I have some strange function: $s(n)=\min\{m\in {\mathbb N} \mid C_n^m\cdot e^{-m^3/(\ln m)^{10}}<1\}$ and I need to find asymptotics for it. I have a solution for this except one last step, I believe. So any help would be appreciated.
Solution is as follows: first we observe that $m = o(\sqrt n)$, in other cases ($m \ge \sqrt n$) exponent decreases much faster compared to growth of binomial coefficient. So, for the case of $m = o(\sqrt n)$ we could write following chain of (asymptotical) equalities:
\begin{align} C_n^m\cdot e^{-m^3/(\ln m)^{10}} & \sim \frac{n^m}{m!} \cdot e^{-m^3/(\ln m)^{10}} \\ &= e^{m \ln n - \ln m! - m^3/(\ln m)^{10}} \\ &\sim e^{m \ln n - m \ln m \cdot (1 + o(1)) - m^3/(\ln m)^{10}} \\ \end{align}
For last equation to be less than $1$, exponent argument should be less than/asymptotically equal to $0$:
\begin{align} & m \ln n - m \ln m \cdot (1 + o(1)) - \frac{m^3}{(\ln m)^{10}} \sim 0 \\ & \ln n - \ln m \cdot (1 + o(1)) - \frac{m^2}{(\ln m)^{10}} \sim 0 \\ & \ln n - \frac{m^2}{(\ln m)^{10}} \cdot (1 + o(1)) \sim 0 \\ \end{align}
And in the last equation I should find $m$ in terms of $n$. And I don't know how can I do that. May be I missed something on the previous steps and $(\ln m)^{10}$ could be removed somehow. But I cannot see a way to do that.
Thanks in advance for any ideas.
$\def\tfrac#1#2{{\textstyle\frac{#1}{#2}}}$ Your approach seems to be in the direct direction, but you need to do more work and be more rigourous, especially when using asymptotic expansions of binomial coefficients. You expanded $\log m!$ correctly keeping the asymptotic error term $o(1)$, but you didn't do the same for $n!/(n-m)!$, which isn't really correct.
Especially you need to keep trying different asymptotic forms for $m$; if $m=o(n^\gamma)$ for every $\gamma>0$, the next thing to try is always some power of $\log n$.
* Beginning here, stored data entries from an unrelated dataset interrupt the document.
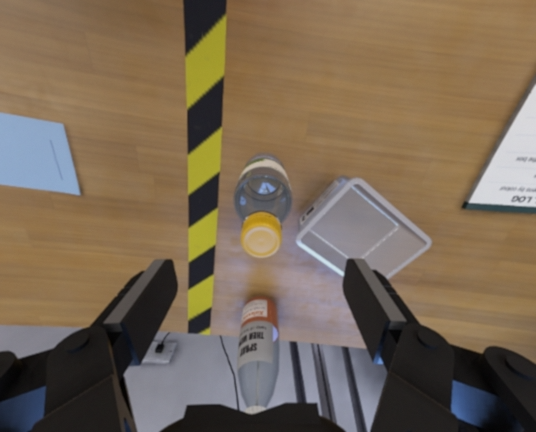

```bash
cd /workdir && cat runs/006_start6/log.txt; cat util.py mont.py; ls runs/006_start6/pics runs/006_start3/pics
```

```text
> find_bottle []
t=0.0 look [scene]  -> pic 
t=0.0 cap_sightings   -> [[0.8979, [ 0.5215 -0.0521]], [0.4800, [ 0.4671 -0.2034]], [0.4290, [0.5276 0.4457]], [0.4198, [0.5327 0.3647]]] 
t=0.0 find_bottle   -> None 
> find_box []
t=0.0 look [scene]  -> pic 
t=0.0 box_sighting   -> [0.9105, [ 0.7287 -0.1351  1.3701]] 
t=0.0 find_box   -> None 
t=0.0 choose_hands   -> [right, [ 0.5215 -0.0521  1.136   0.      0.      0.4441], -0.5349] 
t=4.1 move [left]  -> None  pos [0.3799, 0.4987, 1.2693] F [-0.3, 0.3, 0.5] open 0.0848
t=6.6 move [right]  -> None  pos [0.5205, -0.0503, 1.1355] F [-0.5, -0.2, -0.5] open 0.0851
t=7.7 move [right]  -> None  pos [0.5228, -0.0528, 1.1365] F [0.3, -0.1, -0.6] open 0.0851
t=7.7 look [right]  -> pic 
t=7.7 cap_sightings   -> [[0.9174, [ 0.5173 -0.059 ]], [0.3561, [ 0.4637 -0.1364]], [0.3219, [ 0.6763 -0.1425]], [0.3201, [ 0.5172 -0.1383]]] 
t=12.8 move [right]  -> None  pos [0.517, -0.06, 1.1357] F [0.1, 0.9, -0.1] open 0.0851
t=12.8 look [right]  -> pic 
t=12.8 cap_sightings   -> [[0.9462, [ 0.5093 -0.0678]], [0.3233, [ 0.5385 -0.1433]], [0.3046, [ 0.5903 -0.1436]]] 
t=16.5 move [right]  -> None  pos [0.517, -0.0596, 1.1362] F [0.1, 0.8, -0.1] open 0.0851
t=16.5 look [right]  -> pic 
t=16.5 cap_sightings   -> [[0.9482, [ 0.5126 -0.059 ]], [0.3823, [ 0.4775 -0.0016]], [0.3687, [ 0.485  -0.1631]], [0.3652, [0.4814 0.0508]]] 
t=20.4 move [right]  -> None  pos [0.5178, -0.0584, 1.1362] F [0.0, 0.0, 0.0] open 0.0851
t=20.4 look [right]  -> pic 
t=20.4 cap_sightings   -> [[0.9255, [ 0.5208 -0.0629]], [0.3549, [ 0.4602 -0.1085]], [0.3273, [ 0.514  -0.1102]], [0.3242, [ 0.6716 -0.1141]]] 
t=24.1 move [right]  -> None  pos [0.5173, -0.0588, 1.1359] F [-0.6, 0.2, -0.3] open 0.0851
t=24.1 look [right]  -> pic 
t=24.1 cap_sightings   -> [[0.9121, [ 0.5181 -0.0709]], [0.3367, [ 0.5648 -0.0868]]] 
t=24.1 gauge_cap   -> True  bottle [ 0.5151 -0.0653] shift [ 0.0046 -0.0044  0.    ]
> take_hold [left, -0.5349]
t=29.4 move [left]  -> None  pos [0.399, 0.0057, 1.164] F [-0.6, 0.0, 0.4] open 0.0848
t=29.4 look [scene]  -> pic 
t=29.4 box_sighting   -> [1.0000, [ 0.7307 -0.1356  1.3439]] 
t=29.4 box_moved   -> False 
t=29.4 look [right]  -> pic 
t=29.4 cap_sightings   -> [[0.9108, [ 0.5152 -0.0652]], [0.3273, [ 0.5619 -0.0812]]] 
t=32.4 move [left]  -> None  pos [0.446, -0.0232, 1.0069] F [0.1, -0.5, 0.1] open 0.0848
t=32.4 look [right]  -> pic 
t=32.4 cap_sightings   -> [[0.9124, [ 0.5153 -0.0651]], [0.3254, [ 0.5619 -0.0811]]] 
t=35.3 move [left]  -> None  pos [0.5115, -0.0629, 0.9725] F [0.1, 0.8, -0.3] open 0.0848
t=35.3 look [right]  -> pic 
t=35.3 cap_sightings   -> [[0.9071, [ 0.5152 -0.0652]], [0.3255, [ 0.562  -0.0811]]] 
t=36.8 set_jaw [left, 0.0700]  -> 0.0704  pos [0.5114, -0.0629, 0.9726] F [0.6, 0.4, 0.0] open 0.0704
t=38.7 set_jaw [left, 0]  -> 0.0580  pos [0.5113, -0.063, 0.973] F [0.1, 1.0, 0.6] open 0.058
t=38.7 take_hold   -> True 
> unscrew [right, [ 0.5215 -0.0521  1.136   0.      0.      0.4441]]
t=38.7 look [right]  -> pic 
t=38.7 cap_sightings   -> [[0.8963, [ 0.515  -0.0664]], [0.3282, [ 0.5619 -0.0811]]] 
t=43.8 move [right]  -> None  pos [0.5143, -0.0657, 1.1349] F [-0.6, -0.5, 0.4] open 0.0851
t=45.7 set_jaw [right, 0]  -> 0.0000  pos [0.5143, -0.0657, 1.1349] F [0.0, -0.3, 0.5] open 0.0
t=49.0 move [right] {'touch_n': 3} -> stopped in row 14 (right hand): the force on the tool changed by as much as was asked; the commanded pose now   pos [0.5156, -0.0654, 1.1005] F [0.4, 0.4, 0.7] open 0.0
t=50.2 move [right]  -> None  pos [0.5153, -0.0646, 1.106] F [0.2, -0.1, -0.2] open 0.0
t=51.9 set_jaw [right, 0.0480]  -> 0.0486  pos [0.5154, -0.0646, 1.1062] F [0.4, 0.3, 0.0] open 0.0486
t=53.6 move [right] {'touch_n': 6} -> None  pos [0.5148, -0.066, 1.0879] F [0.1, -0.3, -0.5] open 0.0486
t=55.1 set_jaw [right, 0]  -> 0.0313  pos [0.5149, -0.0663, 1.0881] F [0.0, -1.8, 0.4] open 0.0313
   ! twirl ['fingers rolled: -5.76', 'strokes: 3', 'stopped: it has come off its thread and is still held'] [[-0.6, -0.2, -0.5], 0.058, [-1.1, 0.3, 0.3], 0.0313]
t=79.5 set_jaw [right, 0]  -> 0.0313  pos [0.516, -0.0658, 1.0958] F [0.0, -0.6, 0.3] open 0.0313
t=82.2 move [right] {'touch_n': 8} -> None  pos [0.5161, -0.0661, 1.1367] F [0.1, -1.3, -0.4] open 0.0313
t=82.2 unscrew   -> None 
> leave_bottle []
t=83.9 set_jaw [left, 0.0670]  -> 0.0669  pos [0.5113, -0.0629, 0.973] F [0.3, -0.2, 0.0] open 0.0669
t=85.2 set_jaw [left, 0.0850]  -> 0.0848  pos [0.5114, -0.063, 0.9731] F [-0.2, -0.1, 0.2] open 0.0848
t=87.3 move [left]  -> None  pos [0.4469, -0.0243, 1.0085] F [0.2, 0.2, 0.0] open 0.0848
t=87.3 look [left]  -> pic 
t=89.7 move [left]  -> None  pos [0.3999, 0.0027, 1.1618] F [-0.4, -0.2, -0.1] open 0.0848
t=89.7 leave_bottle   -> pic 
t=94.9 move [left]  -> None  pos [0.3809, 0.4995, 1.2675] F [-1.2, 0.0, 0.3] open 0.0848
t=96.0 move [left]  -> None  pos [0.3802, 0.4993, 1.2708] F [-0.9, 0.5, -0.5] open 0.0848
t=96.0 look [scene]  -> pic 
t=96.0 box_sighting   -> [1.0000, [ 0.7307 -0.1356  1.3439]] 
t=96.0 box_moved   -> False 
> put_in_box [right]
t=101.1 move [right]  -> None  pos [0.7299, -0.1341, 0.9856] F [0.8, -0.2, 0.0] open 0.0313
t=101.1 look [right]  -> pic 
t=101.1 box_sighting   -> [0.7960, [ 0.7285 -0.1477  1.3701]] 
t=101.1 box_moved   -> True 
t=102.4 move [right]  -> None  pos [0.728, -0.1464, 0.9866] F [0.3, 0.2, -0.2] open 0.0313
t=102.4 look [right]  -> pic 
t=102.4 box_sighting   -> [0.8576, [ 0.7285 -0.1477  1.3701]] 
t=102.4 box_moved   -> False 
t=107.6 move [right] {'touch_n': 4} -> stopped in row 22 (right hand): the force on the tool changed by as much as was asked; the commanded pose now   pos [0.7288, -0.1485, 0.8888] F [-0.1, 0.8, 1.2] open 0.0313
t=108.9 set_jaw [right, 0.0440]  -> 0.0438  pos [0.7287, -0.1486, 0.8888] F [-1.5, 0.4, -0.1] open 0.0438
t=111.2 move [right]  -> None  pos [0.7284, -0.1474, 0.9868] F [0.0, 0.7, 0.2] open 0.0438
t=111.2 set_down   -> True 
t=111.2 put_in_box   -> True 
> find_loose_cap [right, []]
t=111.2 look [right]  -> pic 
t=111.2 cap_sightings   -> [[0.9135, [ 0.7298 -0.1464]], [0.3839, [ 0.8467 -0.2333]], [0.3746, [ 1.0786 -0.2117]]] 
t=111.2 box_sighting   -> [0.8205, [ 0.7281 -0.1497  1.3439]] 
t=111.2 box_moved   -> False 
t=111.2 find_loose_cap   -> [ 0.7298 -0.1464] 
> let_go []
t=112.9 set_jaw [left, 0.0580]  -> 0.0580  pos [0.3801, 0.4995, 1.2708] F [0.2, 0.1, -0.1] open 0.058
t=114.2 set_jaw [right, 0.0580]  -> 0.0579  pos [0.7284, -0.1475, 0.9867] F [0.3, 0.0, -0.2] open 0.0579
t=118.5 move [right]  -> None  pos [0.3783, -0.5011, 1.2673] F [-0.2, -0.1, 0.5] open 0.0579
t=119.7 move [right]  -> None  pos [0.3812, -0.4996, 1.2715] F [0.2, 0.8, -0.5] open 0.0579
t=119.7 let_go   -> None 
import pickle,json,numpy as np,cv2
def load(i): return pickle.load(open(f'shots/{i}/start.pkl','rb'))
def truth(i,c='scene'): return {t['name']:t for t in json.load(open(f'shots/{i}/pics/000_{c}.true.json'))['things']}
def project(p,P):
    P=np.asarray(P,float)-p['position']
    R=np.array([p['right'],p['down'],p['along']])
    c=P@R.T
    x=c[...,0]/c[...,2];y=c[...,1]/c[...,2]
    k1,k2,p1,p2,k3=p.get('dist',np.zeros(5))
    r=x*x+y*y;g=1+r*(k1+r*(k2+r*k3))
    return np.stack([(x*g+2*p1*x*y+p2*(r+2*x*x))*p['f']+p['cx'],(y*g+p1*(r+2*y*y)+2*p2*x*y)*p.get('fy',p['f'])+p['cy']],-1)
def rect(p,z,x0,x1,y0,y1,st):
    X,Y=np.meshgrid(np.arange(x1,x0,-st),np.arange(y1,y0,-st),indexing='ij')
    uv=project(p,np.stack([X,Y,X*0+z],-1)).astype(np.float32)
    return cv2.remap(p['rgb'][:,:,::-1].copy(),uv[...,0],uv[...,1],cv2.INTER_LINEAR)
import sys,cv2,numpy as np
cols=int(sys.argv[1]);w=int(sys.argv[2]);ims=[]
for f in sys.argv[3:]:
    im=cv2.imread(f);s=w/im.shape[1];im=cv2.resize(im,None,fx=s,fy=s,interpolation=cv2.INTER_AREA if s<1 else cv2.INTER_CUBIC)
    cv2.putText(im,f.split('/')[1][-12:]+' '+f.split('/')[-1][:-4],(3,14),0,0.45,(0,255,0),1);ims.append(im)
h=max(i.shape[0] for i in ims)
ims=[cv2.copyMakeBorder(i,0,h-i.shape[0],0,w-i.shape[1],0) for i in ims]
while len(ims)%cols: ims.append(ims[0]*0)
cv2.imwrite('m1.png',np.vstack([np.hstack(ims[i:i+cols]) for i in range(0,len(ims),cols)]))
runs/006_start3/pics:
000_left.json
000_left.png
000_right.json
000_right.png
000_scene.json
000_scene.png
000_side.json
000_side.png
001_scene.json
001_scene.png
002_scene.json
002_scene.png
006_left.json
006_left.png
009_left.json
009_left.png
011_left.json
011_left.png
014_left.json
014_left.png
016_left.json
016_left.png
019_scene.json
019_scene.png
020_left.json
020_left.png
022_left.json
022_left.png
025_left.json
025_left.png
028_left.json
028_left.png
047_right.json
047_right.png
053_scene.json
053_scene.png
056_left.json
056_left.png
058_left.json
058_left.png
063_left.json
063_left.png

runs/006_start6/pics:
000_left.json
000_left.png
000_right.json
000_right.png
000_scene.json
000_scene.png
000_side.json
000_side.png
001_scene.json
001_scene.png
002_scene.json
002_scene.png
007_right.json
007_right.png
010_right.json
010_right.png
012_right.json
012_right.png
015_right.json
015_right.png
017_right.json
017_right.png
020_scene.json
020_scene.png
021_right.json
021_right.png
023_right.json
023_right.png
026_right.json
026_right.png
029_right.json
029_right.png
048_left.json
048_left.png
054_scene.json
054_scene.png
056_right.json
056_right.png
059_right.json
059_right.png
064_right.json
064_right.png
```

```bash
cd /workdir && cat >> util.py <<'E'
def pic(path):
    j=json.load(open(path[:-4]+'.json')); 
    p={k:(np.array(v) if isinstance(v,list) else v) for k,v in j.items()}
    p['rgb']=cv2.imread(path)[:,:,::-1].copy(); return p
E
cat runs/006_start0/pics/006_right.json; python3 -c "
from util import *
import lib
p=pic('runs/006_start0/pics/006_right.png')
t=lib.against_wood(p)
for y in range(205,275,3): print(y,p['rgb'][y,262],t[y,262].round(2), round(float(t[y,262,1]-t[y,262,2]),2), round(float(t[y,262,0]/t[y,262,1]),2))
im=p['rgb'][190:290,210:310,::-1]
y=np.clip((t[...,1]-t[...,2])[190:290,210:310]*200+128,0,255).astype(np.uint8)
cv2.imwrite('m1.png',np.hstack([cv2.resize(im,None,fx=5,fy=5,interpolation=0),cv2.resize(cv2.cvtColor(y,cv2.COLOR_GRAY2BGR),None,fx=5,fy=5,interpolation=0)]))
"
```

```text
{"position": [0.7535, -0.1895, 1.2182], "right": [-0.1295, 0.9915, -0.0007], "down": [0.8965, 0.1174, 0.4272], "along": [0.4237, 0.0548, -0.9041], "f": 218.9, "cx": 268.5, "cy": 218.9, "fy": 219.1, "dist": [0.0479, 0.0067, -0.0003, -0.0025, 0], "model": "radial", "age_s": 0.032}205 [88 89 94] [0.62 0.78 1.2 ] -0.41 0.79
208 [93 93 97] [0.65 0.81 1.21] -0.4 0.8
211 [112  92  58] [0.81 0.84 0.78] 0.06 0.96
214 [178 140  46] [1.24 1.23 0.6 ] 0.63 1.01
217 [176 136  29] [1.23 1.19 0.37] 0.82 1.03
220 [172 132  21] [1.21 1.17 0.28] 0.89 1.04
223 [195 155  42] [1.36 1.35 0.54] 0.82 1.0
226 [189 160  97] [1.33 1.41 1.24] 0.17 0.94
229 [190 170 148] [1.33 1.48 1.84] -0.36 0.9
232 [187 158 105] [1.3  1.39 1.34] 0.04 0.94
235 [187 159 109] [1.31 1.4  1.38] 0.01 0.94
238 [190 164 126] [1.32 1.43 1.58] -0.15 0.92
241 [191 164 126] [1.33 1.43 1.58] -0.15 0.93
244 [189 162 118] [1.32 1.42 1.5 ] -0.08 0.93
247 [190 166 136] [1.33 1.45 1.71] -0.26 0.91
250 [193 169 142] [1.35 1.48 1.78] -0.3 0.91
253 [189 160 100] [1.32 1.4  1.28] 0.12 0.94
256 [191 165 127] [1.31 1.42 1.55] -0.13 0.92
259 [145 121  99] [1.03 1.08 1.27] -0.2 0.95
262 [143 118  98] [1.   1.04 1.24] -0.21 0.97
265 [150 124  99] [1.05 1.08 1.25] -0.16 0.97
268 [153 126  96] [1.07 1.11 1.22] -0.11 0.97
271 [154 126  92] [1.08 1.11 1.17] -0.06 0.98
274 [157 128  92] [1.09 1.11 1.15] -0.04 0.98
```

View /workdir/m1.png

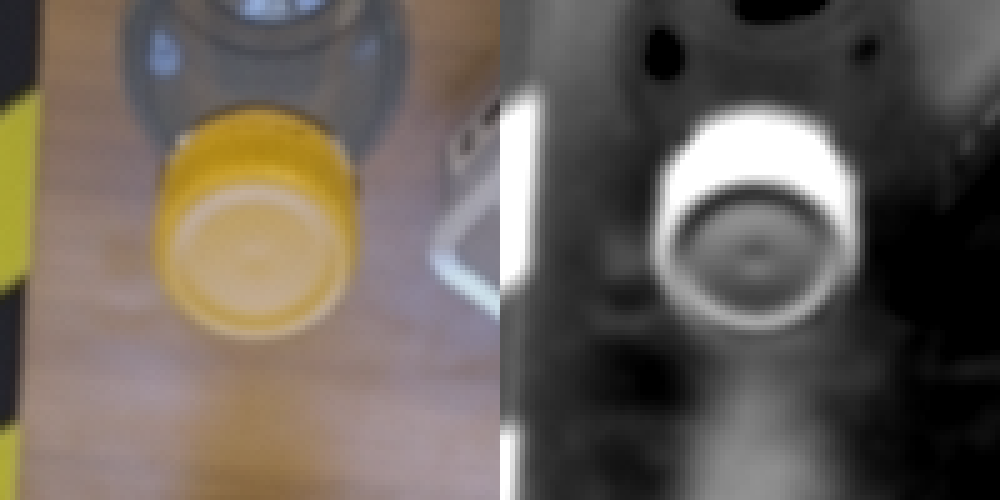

Also, it is wrong to write $$ \text{anything} \sim 0, $$ because the definition of $f(x)\sim g(x)$ is $\lim_{x\to\infty}f(x)/g(x)=1$. The leading asymptotic term will be obtained from $$ \text{something} \sim m^3/(\log m)^{10},$$ but even after the leading term is found, the exponent will not be asymptotically constant, because of smaller terms, so expecting the exponent to be $\sim 0$ is wrong.
First, because $n$ is large, we can ignore the way $m$ is restricted to positive integers, and instead consider the equation $$ {n\choose m}e^{-m^3/\log^{10} m} = 1 $$ with real $m$ and $n$. Taking the logarithm of it, we get $$ \log\Gamma(n)-\log\Gamma(m)-\log\Gamma(n-m) = f(m), $$ where $f(m) = m^3/\log^{10}m$. Expanding using Stirling's formula, and simplifying gives the following equation that must be satisfied by $m$: $$ m\log(n/m) + O(m^2/n+m) = f(m). $$
Then proceed by trial and error. First, write $m\sim \rho n^\gamma$, $0<\gamma<\frac12$: $$ (1-\gamma)\rho n^\gamma\log n + O(n^\gamma+n^{2\gamma-1}) \sim n^{3\gamma}/\log^{10} n. $$ Clearly this cannot be solved (as you said), because it requires $\gamma=3\gamma$, $\gamma=0$, and we started with $\gamma>0$.
So, after some attempts, try the form $m\sim\rho (\log n)^\beta (\log\log n)^\delta$, which gives $$ \rho (\log n)^{\beta+1}(\log\log n)^\delta \sim \frac{\rho^3 (\log n)^{3\beta} (\log\log n)^{3\delta}} { (\beta \log \log n)^{10} }, $$ which can be solved for the unknowns.